With this habit in mind, publishers placed their most lurid headlines on the top half of the paper, leaving critical details either on the lower half (below the fold), or worse yet, sentenced to the hinterland of Page 6. This habit has continued to this day, only now the juicy stuff is placed on the front “page” of a Web site, and the critical details require six or seven “clicks” of a mouse to uncover.

An example: Above the fold, we read that the National Association of Realtors has “revised” (read: downgraded) its 2007 forecast for existing home sales some 5.33% from 6.38 million to 6.04 million. New home sales have been similarly downgraded. Last year saw sales of 1.1 million. In 2007 we should now only expected to see 852,000. What’s more, 2008 should be worse. We are told that homebuilders can look forward to moving a paltry 848,000 units.

Thus we have the doom and gloom of the unwinding real estate crisis, collapsing banks and blood in the streets holding sway above the fold. However, on “page sixes” across the nation, an entirely different story is playing out. Here, deep in the hidden bowels of the biz pages, we read that professional real estate managers are enjoying quite a renaissance.

Some examples of same: The Indianapolis-based Simon Properties Group’s (SPG: NYSE) historical performance and current valuation is so strong, it’s share price has been upgraded to “outperform” by Credit Suisse. Credit Suisse’ John Stewart was positively effusive, noting that SPG was trading at a 21% discount to the value of its properties.

Specifically, Stewart was intrigued by SPG’s funds from operations figures (FFO). FFO adds such items as amortization and depreciation back into net income. He estimates that SPG executives’ planned $200 million stock repurchase will add some 3 cents per share in 2008. As informative as it may be, this sort of complex trading theorem is far too unwieldy for that sacred acreage above the fold.

So, too, was the news that one of the nation’s largest owners of office and retail property, Vornado Realty Trust (VNO: NYSE), beat second-quarter estimates for its own FFO by nearly 5%. In point of fact, Wall Street had been expecting this critical measurement of a REIT’s health would lose ground. Instead, VNO managed to move its FFO from $1.49 to $1.72 per share.

Rounding out the recent news was a third major player in this arena, ProLogis’ (PLD: NYSE) announcement that its Q2 FFO is up a full 35%, beating estimates by more than 9%. What’s more, Prologis brags that, unlike the homebuilders with their massive multiyear inventory overhang, it foresees nothing but chronic inventory shortfalls and rapid occupancies ahead, leading it to raise its 2007 forecasts for FFO another 7%.

Fortunately for those of you who are witty enough to penetrate past the gory headlines, there is money to be made from this “wisdom gap.” Clearly, these REITs have been unfairly tarred by the name they share with builders like Hovnanian (HOV: NYSE) and Toll Brothers (TOL: NYSE).

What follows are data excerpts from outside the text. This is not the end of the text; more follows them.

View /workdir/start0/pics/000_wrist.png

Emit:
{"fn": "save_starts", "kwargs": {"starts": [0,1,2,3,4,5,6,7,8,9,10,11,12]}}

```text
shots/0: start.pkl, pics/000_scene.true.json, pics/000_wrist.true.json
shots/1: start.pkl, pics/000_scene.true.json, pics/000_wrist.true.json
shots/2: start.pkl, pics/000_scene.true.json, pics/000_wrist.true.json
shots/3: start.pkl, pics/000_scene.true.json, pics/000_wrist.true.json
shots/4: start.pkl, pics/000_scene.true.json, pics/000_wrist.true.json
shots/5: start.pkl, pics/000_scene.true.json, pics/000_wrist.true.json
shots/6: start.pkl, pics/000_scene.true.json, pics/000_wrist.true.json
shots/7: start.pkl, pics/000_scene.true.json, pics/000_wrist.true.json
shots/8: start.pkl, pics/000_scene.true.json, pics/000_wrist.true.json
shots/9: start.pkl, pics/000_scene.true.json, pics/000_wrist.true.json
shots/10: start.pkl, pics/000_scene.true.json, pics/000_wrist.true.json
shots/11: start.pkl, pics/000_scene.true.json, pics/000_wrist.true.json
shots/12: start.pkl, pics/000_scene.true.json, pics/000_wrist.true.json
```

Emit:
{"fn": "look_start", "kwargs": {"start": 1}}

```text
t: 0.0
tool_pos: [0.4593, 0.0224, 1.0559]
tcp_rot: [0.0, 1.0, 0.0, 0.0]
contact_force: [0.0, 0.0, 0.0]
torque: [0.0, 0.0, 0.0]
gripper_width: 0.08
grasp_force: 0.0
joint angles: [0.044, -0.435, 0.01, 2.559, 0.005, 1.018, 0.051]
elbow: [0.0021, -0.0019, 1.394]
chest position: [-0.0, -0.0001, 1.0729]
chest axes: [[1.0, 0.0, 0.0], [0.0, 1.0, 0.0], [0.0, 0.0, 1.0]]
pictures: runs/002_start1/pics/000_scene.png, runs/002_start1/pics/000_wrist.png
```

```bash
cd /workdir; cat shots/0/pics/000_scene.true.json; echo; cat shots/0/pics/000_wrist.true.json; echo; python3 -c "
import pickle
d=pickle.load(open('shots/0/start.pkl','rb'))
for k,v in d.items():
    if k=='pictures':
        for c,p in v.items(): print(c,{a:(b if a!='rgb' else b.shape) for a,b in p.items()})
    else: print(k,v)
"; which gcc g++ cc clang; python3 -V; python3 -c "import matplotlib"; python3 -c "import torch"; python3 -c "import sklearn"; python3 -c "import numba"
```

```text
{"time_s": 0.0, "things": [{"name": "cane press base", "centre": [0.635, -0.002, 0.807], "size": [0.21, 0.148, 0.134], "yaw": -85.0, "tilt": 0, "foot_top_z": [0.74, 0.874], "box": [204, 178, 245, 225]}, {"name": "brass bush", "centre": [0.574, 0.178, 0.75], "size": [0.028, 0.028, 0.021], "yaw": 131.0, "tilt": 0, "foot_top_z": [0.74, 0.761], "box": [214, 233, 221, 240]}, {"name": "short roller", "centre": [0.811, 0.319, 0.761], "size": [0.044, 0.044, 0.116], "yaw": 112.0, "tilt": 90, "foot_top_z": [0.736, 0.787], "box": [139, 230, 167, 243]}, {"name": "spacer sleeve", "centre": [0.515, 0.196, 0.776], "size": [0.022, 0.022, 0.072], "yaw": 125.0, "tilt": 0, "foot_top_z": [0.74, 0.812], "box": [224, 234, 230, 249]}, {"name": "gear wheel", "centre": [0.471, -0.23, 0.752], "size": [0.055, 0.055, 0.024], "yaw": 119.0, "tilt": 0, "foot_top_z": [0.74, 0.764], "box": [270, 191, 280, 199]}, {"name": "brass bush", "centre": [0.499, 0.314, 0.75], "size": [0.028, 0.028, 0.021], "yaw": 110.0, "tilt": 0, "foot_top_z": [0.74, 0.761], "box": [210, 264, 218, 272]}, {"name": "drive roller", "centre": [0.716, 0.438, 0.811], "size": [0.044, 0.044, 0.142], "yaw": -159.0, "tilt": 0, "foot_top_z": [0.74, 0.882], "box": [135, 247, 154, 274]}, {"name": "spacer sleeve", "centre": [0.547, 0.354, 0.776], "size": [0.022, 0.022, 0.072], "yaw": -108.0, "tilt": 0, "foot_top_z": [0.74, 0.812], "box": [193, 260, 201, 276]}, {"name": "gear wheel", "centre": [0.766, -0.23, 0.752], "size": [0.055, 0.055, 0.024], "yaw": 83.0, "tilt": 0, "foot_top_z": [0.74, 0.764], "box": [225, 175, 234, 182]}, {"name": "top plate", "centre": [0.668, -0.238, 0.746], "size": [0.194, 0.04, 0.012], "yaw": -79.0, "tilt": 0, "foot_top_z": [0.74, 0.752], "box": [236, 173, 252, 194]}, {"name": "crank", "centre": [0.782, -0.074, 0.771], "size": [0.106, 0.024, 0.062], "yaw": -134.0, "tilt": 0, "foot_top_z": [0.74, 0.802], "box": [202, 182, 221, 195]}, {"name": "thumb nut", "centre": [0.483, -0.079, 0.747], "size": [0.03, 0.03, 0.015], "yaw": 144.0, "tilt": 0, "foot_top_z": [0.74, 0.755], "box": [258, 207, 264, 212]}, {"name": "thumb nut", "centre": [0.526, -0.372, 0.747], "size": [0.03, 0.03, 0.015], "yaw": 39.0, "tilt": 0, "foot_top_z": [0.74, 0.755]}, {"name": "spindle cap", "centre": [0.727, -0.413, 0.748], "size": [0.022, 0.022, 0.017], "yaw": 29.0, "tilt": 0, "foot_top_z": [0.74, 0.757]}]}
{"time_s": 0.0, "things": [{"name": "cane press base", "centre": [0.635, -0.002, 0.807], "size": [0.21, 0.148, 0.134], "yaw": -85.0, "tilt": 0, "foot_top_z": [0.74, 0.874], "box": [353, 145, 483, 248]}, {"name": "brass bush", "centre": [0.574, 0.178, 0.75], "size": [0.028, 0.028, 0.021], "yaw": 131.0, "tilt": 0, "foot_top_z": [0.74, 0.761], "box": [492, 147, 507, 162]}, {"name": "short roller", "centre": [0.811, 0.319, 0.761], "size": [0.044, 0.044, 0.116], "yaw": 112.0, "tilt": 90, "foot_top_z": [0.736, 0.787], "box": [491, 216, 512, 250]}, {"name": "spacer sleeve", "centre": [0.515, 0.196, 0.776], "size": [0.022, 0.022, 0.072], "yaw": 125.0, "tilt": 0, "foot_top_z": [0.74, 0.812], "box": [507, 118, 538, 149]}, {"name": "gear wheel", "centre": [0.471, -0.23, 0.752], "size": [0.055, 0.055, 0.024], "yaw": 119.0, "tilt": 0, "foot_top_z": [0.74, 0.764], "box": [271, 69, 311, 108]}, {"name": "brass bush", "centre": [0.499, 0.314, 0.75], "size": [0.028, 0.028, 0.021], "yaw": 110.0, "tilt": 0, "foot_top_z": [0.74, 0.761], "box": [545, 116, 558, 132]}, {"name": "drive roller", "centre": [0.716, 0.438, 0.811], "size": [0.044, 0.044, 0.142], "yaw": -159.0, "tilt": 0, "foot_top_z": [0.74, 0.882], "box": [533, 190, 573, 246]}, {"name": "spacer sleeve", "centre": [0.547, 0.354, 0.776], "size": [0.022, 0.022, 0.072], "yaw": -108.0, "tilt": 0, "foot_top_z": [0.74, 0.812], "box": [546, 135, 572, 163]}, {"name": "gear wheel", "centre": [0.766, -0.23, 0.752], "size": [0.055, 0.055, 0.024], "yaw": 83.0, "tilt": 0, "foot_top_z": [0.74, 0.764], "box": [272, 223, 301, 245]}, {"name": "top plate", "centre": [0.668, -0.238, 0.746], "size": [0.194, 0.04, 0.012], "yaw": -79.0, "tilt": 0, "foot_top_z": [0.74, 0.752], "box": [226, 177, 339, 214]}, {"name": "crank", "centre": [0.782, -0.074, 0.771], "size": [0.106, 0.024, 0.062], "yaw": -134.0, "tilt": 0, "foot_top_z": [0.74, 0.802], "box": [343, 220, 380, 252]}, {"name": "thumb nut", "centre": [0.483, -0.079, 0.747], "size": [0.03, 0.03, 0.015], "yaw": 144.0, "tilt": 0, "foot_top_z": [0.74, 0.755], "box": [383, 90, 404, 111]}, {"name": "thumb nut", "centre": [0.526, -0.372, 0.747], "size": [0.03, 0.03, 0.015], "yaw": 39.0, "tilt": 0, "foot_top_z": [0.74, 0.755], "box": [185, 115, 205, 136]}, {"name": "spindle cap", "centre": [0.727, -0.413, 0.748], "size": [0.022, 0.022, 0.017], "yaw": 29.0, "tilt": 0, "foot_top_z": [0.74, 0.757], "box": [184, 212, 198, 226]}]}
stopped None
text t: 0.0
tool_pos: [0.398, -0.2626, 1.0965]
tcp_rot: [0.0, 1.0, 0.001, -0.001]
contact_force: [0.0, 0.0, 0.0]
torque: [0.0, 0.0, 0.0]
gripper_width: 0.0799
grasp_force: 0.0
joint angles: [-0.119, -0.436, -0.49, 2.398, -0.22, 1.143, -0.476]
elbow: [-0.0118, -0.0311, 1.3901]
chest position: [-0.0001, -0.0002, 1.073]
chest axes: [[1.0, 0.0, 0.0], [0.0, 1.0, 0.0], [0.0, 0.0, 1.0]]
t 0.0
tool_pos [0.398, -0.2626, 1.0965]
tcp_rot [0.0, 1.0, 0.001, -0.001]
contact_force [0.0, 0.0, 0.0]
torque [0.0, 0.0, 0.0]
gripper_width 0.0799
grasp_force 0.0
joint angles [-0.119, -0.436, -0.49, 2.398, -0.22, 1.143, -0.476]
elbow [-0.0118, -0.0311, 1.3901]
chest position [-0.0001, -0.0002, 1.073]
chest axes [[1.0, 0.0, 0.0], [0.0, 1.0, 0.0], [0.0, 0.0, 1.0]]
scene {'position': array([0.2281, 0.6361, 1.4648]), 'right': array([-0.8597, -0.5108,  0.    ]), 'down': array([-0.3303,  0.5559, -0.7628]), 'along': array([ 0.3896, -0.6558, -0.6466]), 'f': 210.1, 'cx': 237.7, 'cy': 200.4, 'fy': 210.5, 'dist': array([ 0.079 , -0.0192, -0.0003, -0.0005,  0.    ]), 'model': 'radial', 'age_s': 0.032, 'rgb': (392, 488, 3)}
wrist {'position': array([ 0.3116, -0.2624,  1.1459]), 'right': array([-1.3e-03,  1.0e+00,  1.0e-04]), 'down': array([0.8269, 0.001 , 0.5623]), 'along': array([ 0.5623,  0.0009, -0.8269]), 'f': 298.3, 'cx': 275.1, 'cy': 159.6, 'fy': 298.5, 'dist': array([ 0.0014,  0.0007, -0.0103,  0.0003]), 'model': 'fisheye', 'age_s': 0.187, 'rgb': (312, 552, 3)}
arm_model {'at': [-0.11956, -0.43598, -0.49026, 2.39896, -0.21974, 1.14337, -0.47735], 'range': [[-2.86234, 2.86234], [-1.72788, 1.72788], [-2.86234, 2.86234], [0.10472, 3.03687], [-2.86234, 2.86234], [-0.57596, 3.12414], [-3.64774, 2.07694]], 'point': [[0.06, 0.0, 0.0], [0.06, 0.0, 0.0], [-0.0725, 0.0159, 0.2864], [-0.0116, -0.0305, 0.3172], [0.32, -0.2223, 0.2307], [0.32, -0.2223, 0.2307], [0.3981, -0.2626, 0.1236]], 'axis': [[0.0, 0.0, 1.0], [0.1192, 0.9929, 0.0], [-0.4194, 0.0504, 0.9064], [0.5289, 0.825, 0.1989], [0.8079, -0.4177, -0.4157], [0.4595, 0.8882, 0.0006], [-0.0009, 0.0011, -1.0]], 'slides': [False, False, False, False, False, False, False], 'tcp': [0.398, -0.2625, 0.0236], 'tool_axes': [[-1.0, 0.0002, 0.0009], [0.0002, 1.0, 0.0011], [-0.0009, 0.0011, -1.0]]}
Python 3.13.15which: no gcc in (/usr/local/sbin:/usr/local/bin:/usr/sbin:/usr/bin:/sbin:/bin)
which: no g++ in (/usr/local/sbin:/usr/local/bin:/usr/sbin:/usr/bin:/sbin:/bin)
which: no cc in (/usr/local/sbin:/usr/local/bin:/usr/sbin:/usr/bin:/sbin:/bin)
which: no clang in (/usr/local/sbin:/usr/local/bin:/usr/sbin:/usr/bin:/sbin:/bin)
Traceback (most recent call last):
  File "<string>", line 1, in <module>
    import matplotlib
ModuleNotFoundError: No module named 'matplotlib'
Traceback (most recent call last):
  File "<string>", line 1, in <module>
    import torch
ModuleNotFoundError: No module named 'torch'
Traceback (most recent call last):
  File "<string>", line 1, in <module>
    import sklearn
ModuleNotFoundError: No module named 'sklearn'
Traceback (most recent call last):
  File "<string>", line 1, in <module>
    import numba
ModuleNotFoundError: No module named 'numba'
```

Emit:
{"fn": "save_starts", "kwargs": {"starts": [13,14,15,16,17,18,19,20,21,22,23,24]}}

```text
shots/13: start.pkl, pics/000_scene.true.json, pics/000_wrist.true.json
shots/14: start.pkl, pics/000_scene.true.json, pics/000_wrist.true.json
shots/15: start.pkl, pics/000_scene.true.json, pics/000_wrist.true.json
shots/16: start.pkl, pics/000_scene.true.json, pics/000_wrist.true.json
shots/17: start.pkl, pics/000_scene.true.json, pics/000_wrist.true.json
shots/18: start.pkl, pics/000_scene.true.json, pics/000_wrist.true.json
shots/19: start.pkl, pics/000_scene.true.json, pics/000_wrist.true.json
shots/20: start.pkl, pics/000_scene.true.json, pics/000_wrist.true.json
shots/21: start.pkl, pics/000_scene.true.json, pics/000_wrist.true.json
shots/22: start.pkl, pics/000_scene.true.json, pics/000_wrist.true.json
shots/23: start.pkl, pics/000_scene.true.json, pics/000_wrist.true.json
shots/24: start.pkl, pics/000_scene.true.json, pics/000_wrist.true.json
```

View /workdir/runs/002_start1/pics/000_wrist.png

This has created a stellar opportunity to pick up shares of either these individual REITs or an ETF bundling the same, such as the Dow Jones U.S. Real Estate Index Fund (IYR: AMEX) -- at a tremendous discount.

As I sit to write, the IYR is trading around $75 per share. We could easily see this ETF put on some $20 by the end of the year. Select deployment of call options could triple that 27% gain.